IT'S DEC. 25, a day I've anticipated for the past 364. I wake up early - before my five other family members - and softly creep downstairs, an ongoing ritual from my childhood. I turn on the lights on the Christmas tree, pour a cup of milk, and simply sit on the couch taking in the holiday morning. The tree still smells freshly-cut, and the presents are untouched, a far cry from the mess of wrapping paper that soon will be left in a pile of scraps. My mind drifts back over the fall semester of my third year at the University. I can't believe so much happened so fast. I look outside at the snow falling on the wood pile in the backyard. It's nearly completely covered, but I still know what's underneath.
This image slowly morphs, and my thoughts float north a few hundred miles. The rubble of the World Trade Center also is nearly completely covered with falling snow on this White Christmas, and yet I sadly still know what lies beneath it. I forget about the presents under my family's tree, about how happy I am to have all of them home for the holidays. My mind freezes on the image of the snow-covered ruins. No blizzard can ever cover the damage, the pain, the memory. It's tough to enjoy my morning when I know that others won't.
This White Christmas won't be quite as cheerful for my friend who lost her uncle in the attack on the Pentagon. I have a buddy from high school whose father won't be home for Hanukkah. He died in a car accident after having to drive home cross-country due to closed airports Sept. 12. Other friends come to mind. While unrelated to the terrorist attacks, they too have lost loved ones recently. My heart goes out to them, and the thousands of others who have had pain in their lives these past few months. How on Earth can I enjoy opening gifts with so much on my mind? How could anyone?
I turn to the outlet that works best for me. I put on heavy layers, lace up my shoes, and head out into the cold morning for a mind-clearing run. It works. For the time being, I can concentrate on my breathing and form, pushing for that extra mile to extend the therapy session as long as possible. Finished, exhausted and sweaty, I take a hot shower. The heat in the water gets my mind racing again, this time a few thousand miles east.
It's late Christmas afternoon in the desert of Afghanistan. The wind is fierce, and the hot sun beats down on the sandstorm-covered hangers and tents that sporadically spot the desert floor. Sand may mask the area, but I know what's underneath.
Our soldiers are there, enjoying their holiday as best they can. They sit around the barracks and exchange stories with each other about how Aunt Janice always stands near the mistletoe at the family Christmas party. It cheers them up, and I'm sure they know their families miss them and pray for them each day. Their country is proud of them and wishes them speedy return. I feel sorrow that they can't be over here with us, with their families.

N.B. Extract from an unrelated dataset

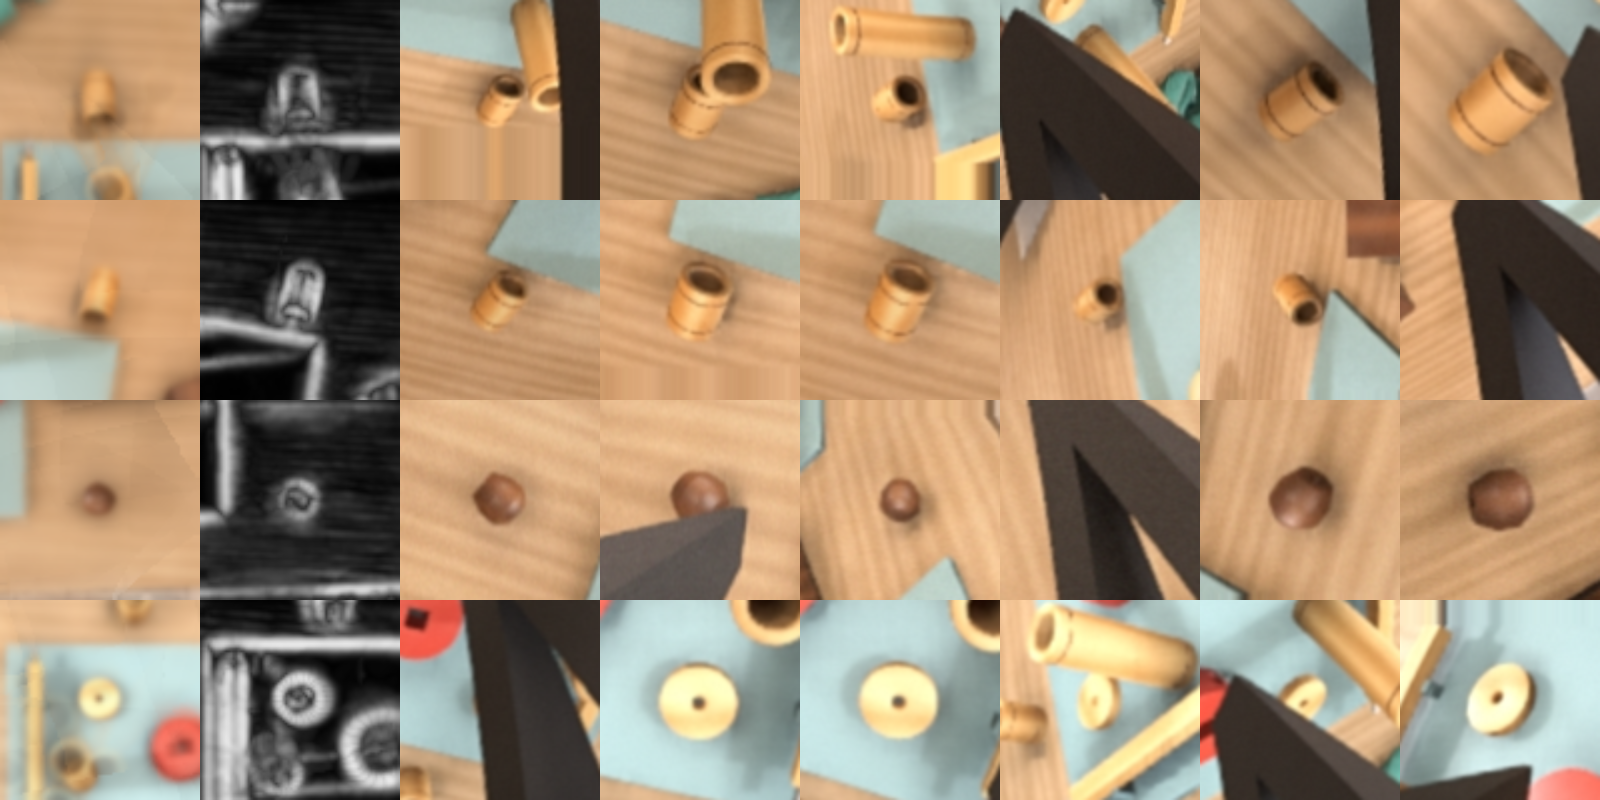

Dressed and hungry, I join my family for a pancake breakfast. All are cheery and talkative. Mom notices that I'm not my usual social self, asks what's wrong. Nothing, I respond. I'm just tired from my jog. I don't tell her that I just can't get into the mood. I imagine other breakfast tables where there's an empty chair, and an empty silence. It's hard to laugh and celebrate in these households.
I feel helpless, though surely in not as strong a way as the people I've been thinking of. What can I do to make their pain go away, to ease my mind? I don't feel like opening presents, like going to the movies with the whole family, or playing cards with my brothers after mom and dad go to bed. It's just not fair. Not fair that everyone can't have an ideal Christmas, and not fair that I can't let myself enjoy mine; after all, my family has nothing to mourn.
Dad starts the post-breakfast, pre-present exchange devotional reading. No room in the inn, wise men bearing gifts, God's greatest gift, et cetera. I've heard it every year, and while not tired of the beautiful story, I listen only half-heartedly.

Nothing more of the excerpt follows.